I wrote yesterday about Atul Gawande’s book, Being Mortal. I’m following up with a post about an organization called Five Wishes, which helps families have conversations with their loved ones about the kinds of care and comfort they want as they approach the end of their lives.
When it became clear that my father was experiencing a gradual cognitive decline, I contacted a lawyer about drawing up a health care proxy and an advance directive. What came back may have been legally suitable, but it was so dry and dispassionate as to seem almost cold-blooded. I found I didn’t even want to show it to my parents. But by that time a friend of mine had shared with me an example of the Five Wishes document, and I was struck by how humane and empathetic it was. While it was entirely sound from a legal perspective, it was obviously written with a commitment to providing caring support and guidance. I discarded the documents I had paid my lawyer to draft and went with the Five Wishes document instead.
The Five Wishes document is designed to enable families to discuss and capture their loved one’s preferences in five categories:
- The person who will be empowered to make care decisions for them should they be unable to make such decisions themselves
- The kinds of medical treatment they want or don’t want
- How comfortable they want to be
- How they want people to treat them
- What they want their loved ones to know
You pay five dollars for a printed copy of the document pre-printed with the name and birthdate of the person for whom it’s intended. It contains a range of options for each aspect of end-of-life care. The idea is to go through the document with the person it’s intended for and record their wishes in each category. Alternatively, you can make these selections online and have the system generate a PDF document that has the desired options selected. (I recommend the former as it allows for finer customization.)

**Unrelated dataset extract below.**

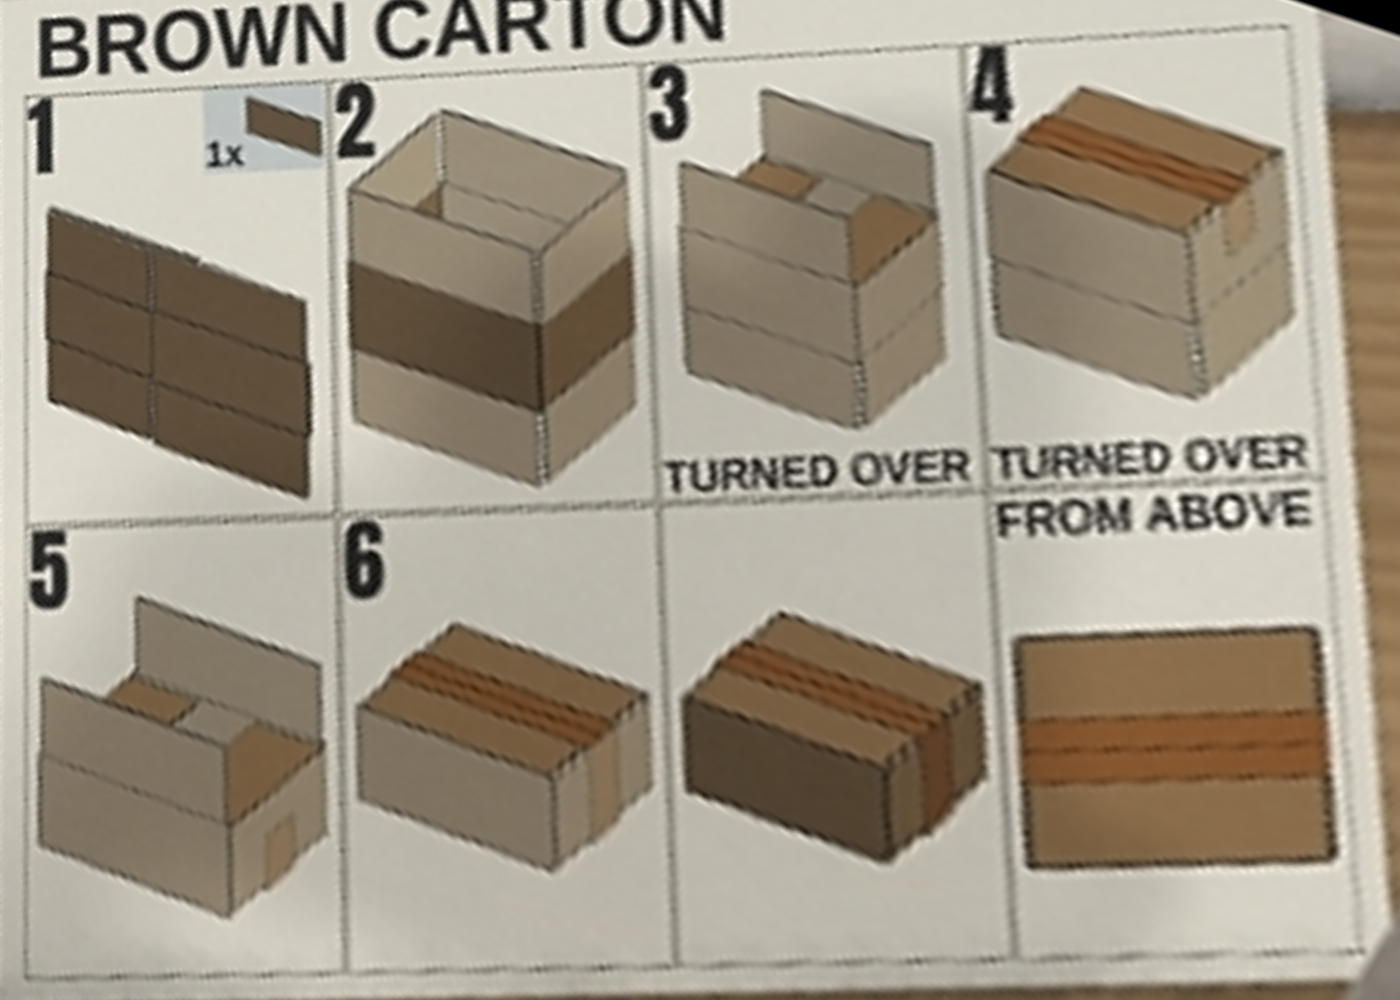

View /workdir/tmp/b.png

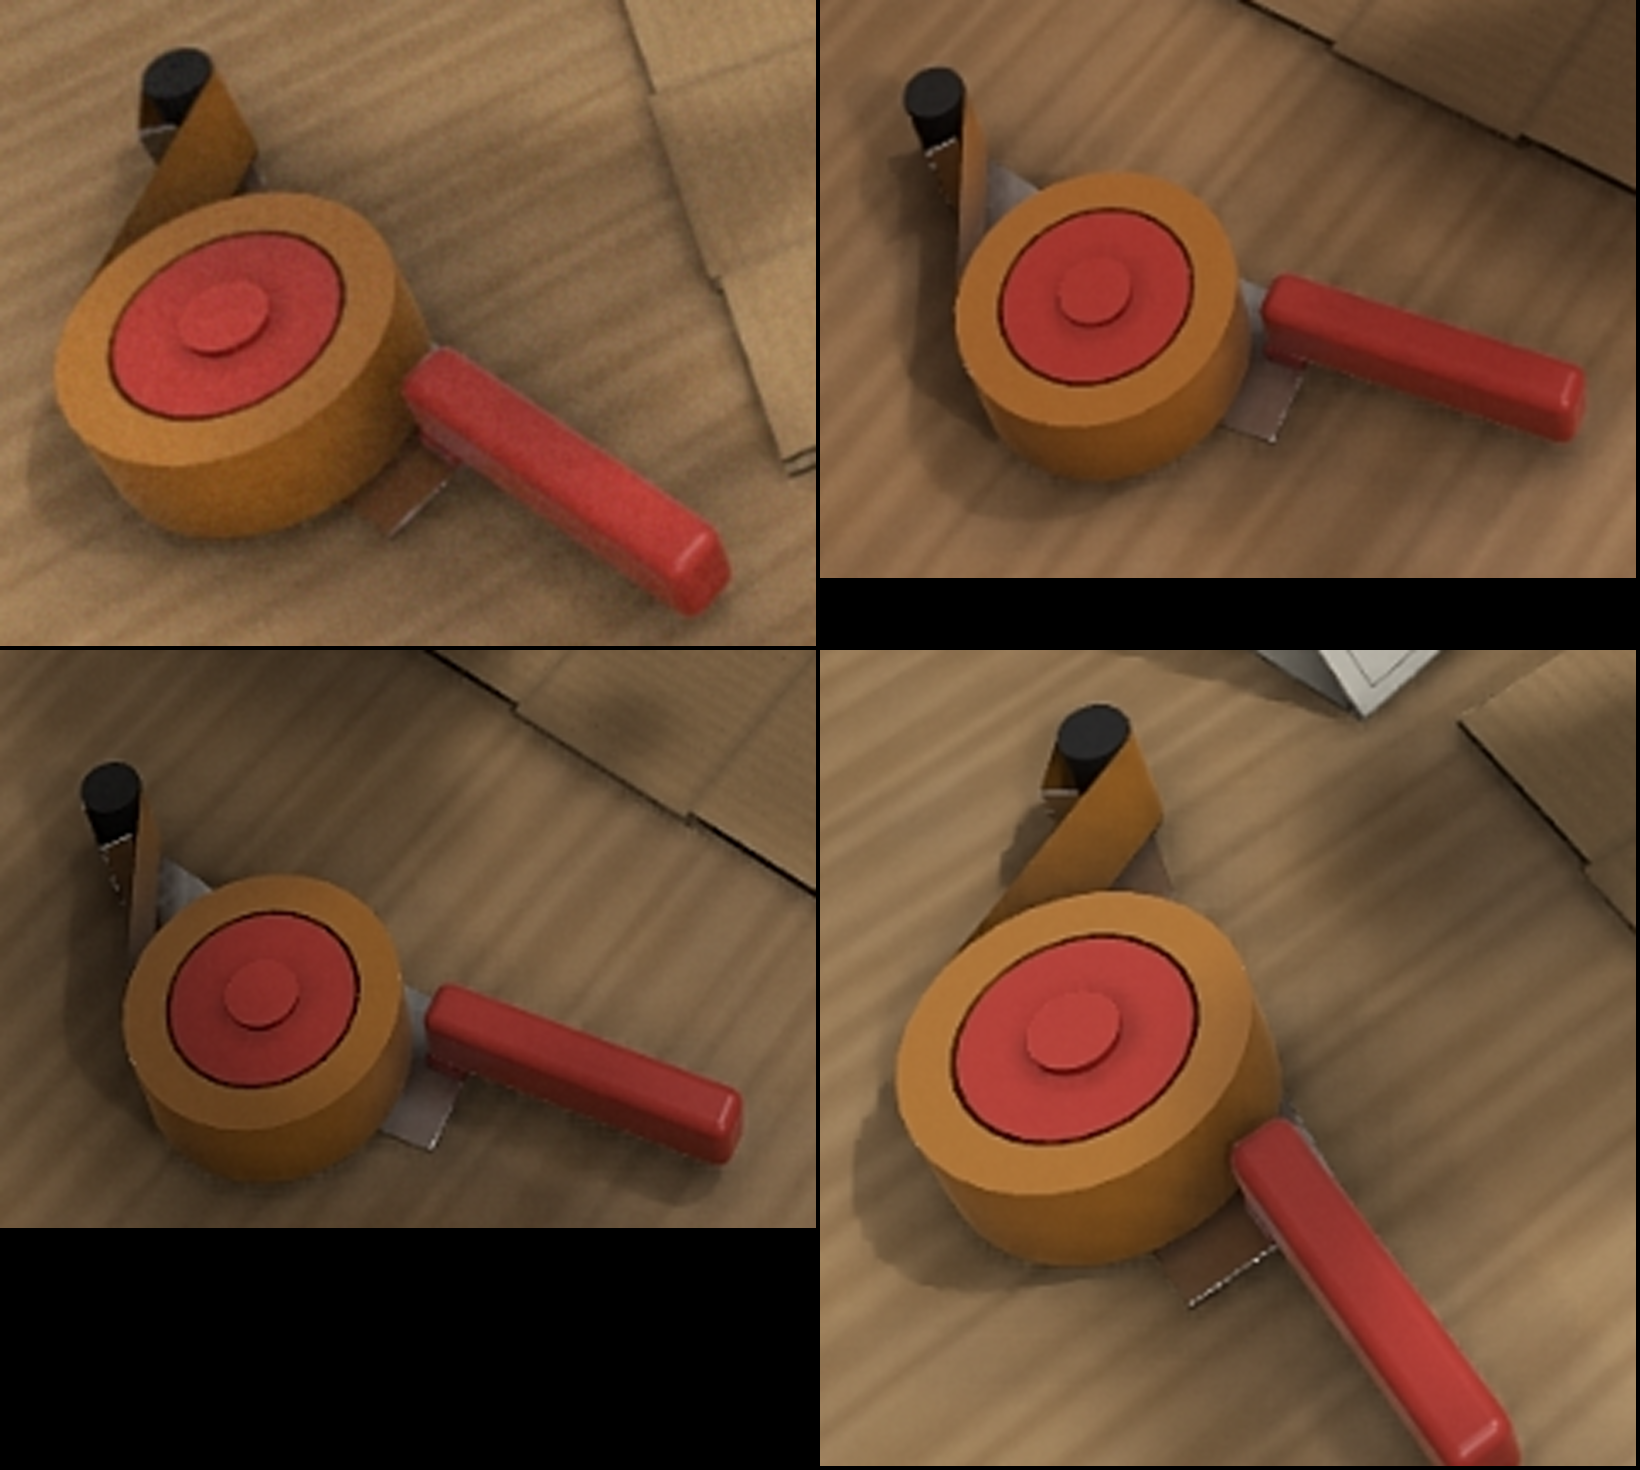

There are questions asking what kind of care the person wants under any of several hypothetical scenarios: if they are close to death, in a coma and not expected to wake up, or suffering from severe brain damage and not expected to recover.
But there are also selections that you wouldn’t find in an advance directive written strictly from a legal perspective. For example, the person can specify how they want others to treat them when it seems that death may come at any time — for example, whether they want to have visitors, be talked to, or be prayed for. They can also specify what they want their loved ones to know, such as that they are at peace with dying, or that they want their loved ones to seek counseling if they have trouble dealing with the person’s death. My mother, who is a churchgoer, was able to specify what kind of funeral service she wanted, and even one of the hymns she would want played.
Once the document is completed you get it signed and notarized. It legally serves as both an advance directive and a health care proxy designation.
My father died in April, and having talked through the choices in the document gave me confidence that I would be able to make decisions both before and after his death that were consistent with his wishes. I would recommend this exercise to anyone whose parents are getting older or who are getting older themselves. It’s all too easy to defer such discussions until it’s too late to have them, but the Five Wishes document makes it much easier to have these conversations and to do so in a caring and thorough manner.